Physics in Medicine & Biology
- Discipline: Medical physics
- Language: English
- Edited by: Katia Parodi

Publication details
- History: 1956–present
- Publisher: IOP Publishing on behalf of the Institute of Physics and Engineering in Medicine
- Frequency: Biweekly
- Open access: Hybrid
- Impact factor: 3.4 (2024)

Standard abbreviations
- ISO 4: Phys. Med. Biol.

Indexing
- CODEN: PHMBA7
- ISSN: 0031-9155 (print) 1361-6560 (web)
- LCCN: 58049741
- OCLC no.: 1762343

Links
- Journal homepage;

= Physics in Medicine and Biology =

Physics in Medicine & Biology is a biweekly peer-reviewed medical journal covering research on the application of physics to medicine, physiology, and biology. It was established in 1956 and is published by IOP Publishing on behalf of the Institute of Physics and Engineering in Medicine. It is also an official journal of the following medical societies: Canadian Organization of Medical Physics, Deutsche Gesellschaft für Medizinische Physik, Japanese Association of Radiological Physics, European Federation of Organisations for Medical Physics, and the International Organization for Medical Physics. The editor-in-chief is Katia Parodi (LMU Munich).

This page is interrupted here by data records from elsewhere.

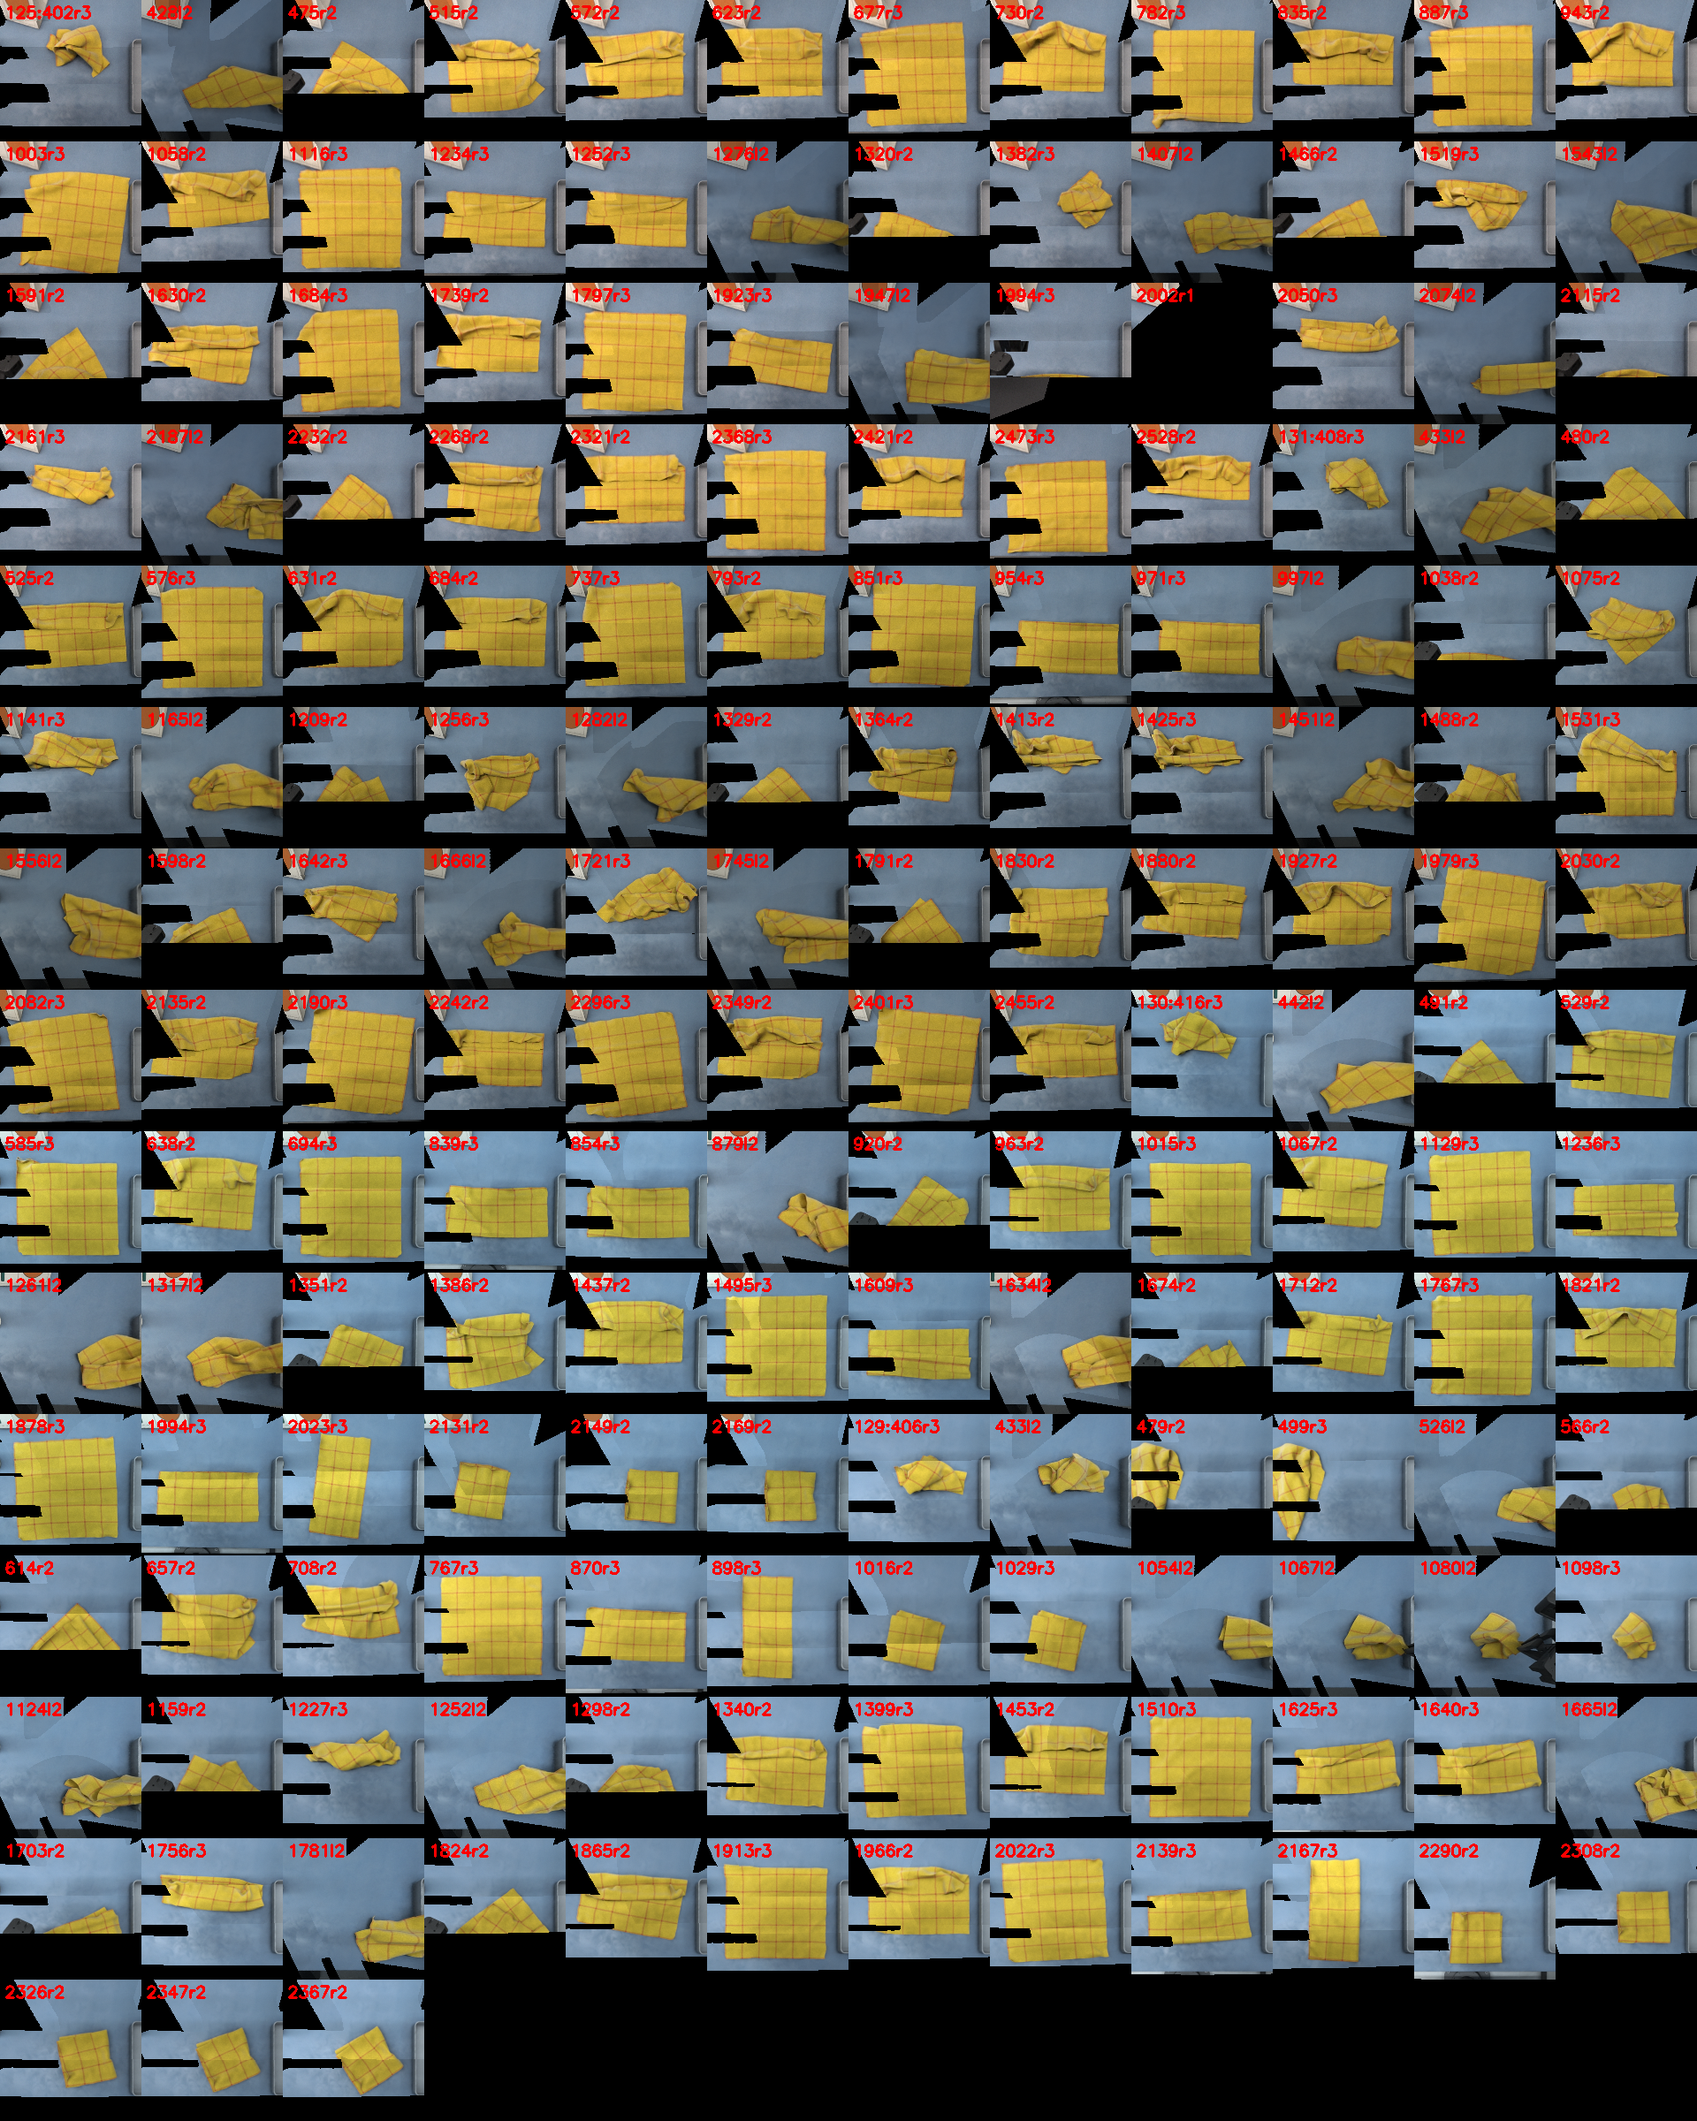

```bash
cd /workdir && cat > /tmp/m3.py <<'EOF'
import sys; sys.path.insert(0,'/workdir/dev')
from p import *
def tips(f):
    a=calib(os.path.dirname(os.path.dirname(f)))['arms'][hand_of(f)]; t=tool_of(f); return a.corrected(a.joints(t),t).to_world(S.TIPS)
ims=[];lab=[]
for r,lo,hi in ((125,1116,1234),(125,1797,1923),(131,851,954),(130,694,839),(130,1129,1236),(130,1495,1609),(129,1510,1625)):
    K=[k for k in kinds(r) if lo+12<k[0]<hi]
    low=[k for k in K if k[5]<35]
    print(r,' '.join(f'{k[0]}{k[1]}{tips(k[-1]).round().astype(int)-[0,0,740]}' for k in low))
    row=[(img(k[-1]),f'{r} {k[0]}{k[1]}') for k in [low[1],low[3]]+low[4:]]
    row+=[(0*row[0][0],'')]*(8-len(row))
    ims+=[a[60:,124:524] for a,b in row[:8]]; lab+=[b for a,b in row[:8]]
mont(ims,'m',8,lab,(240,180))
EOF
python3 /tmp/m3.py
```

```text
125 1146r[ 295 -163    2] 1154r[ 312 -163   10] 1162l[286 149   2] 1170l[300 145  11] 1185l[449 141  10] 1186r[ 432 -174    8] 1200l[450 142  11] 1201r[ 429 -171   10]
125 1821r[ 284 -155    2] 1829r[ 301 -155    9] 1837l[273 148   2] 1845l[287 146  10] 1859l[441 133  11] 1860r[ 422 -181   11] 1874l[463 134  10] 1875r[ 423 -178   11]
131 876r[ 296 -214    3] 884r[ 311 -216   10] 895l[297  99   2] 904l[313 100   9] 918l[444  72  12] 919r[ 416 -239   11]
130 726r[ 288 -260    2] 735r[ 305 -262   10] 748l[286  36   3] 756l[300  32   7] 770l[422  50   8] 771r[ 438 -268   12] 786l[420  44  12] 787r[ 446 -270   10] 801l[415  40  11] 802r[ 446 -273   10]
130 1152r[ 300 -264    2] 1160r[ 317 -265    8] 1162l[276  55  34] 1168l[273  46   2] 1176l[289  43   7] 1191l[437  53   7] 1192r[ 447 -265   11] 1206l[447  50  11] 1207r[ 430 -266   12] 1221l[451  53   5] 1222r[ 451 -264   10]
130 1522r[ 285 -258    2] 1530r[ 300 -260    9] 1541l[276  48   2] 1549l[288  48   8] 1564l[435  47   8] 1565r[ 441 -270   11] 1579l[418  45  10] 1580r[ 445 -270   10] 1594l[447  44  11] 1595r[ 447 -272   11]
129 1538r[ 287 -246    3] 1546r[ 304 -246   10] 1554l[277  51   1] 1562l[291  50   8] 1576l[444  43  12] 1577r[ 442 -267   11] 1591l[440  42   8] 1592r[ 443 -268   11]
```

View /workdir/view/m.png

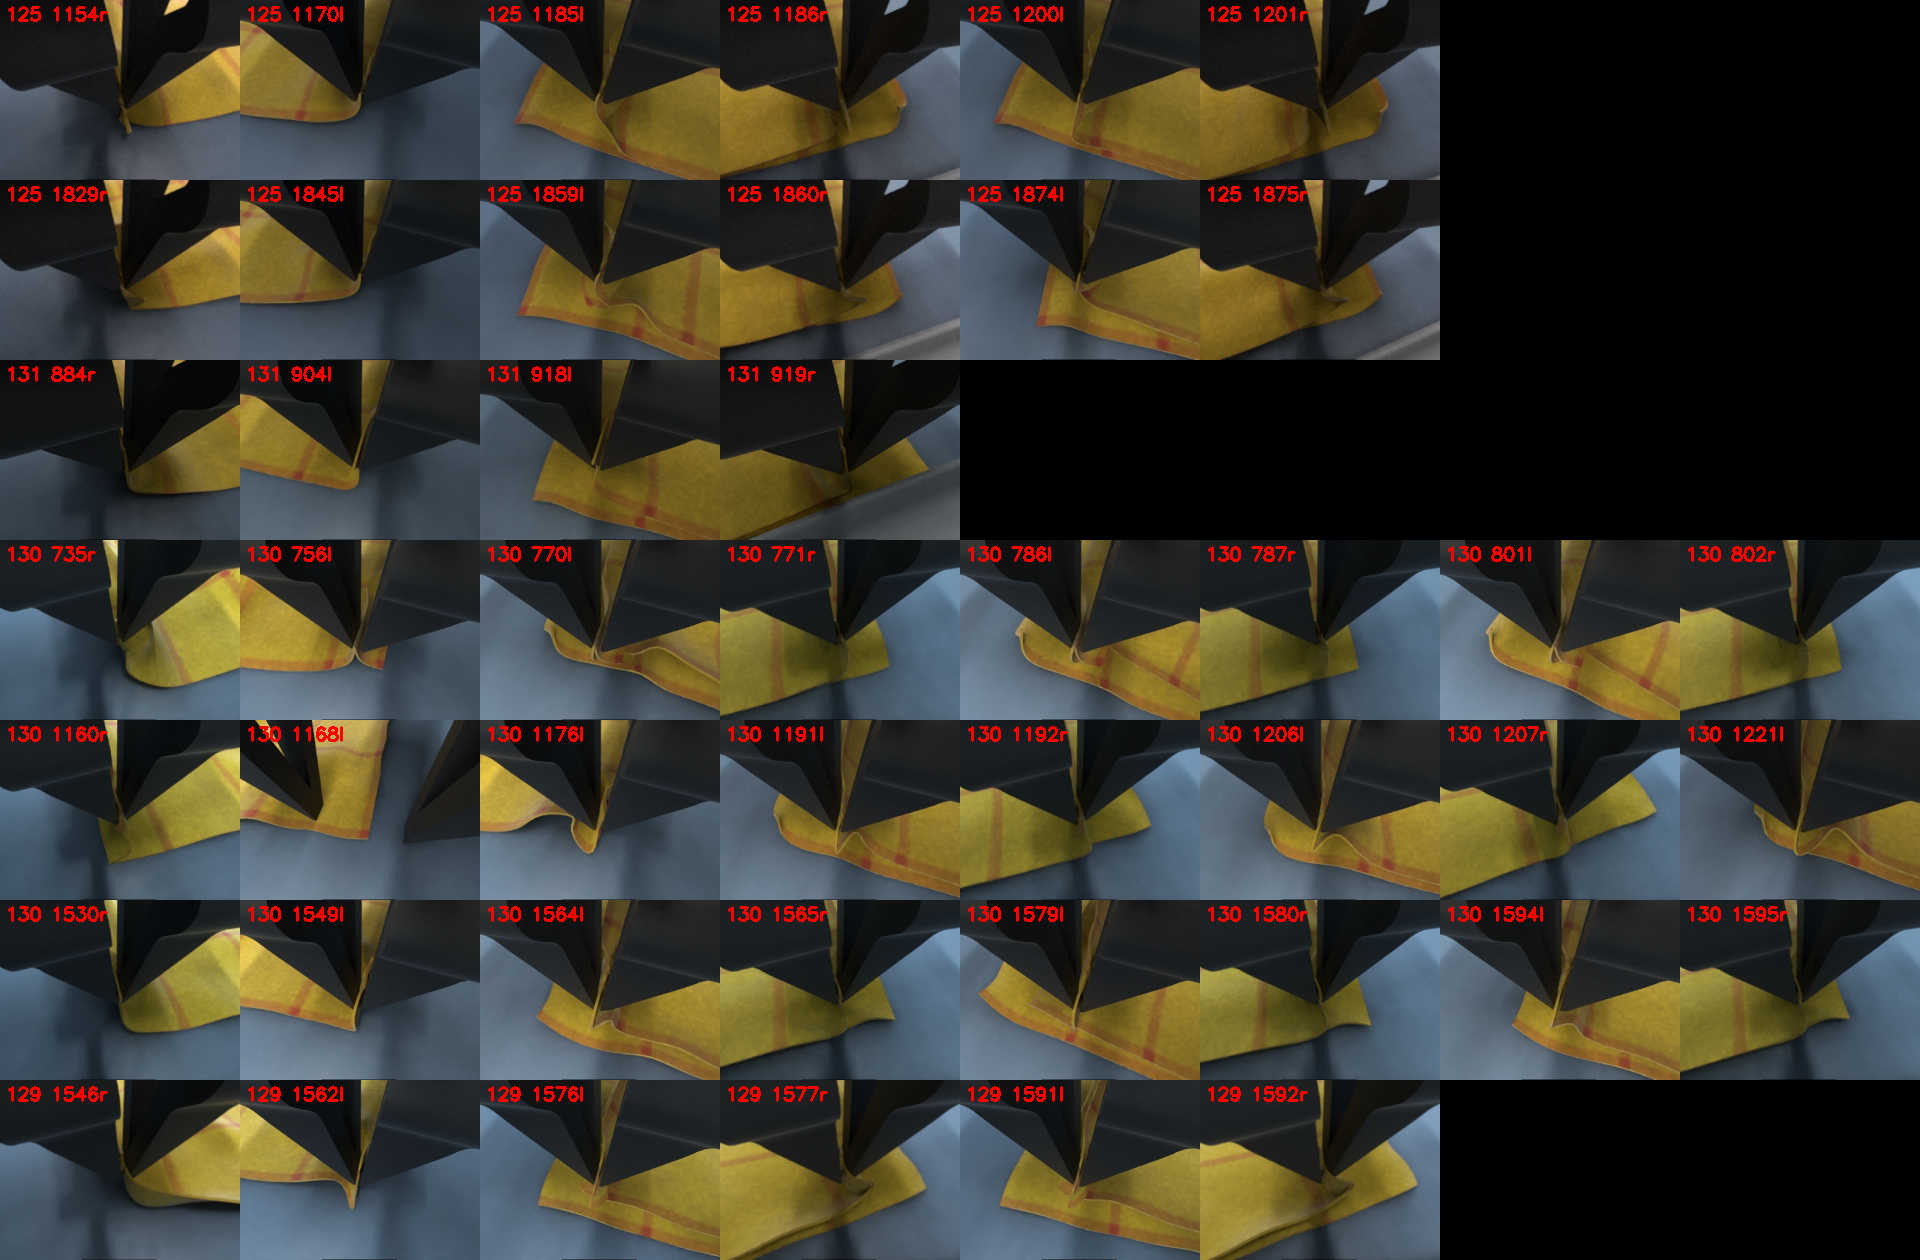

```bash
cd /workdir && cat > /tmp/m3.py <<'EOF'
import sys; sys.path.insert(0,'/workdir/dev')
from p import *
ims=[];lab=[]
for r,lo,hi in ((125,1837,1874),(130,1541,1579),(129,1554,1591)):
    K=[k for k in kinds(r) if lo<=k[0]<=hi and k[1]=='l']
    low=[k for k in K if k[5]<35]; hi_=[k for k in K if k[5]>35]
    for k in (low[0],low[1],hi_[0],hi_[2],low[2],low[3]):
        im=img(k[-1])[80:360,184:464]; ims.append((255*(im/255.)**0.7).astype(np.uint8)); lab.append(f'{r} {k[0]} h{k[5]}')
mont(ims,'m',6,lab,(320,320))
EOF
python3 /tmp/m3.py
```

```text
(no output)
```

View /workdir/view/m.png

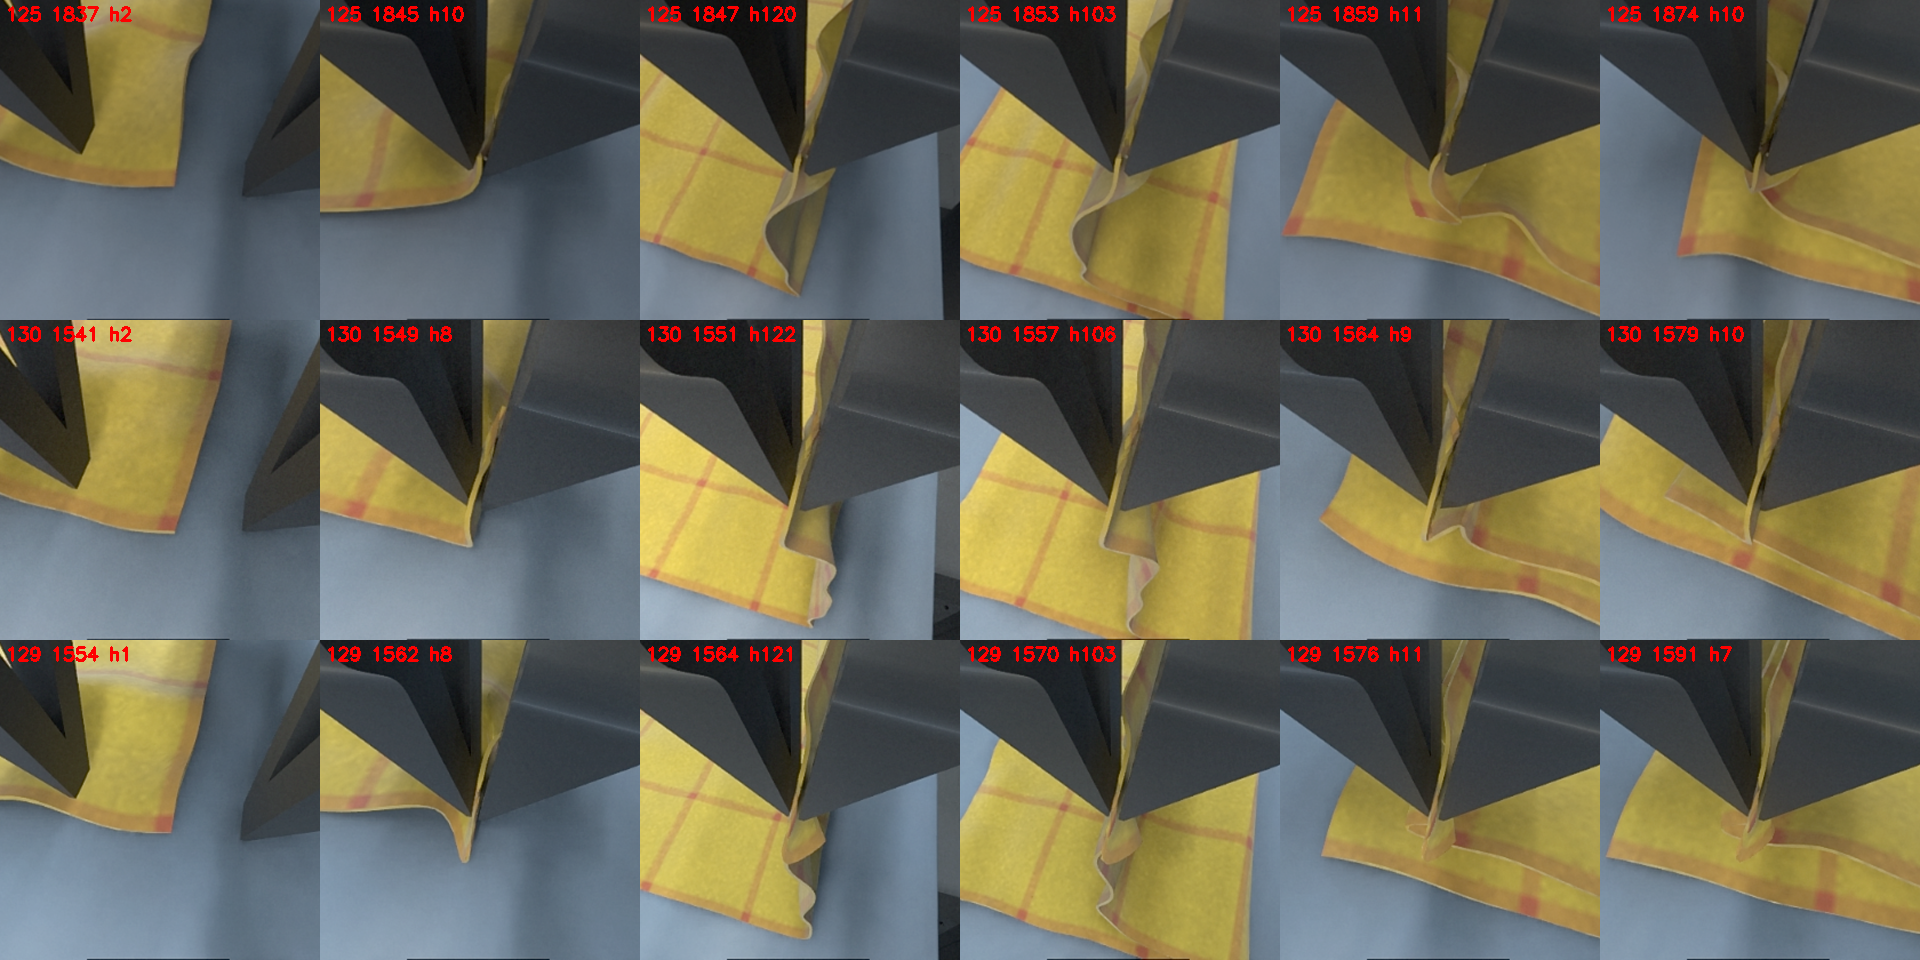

==Abstracting and indexing==
The journal is abstracted and indexed in:
- Inspec
- Chemical Abstracts
- BIOSIS Previews/Biological Abstracts
- Compendex
- Embase/Excerpta Medica
- PASCAL
- Science Citation Index
- Current Contents
- Index Medicus/MEDLINE/PubMed
- VINITI Database RAS

According to the Journal Citation Reports, the journal has a 2024 impact factor of 3.4.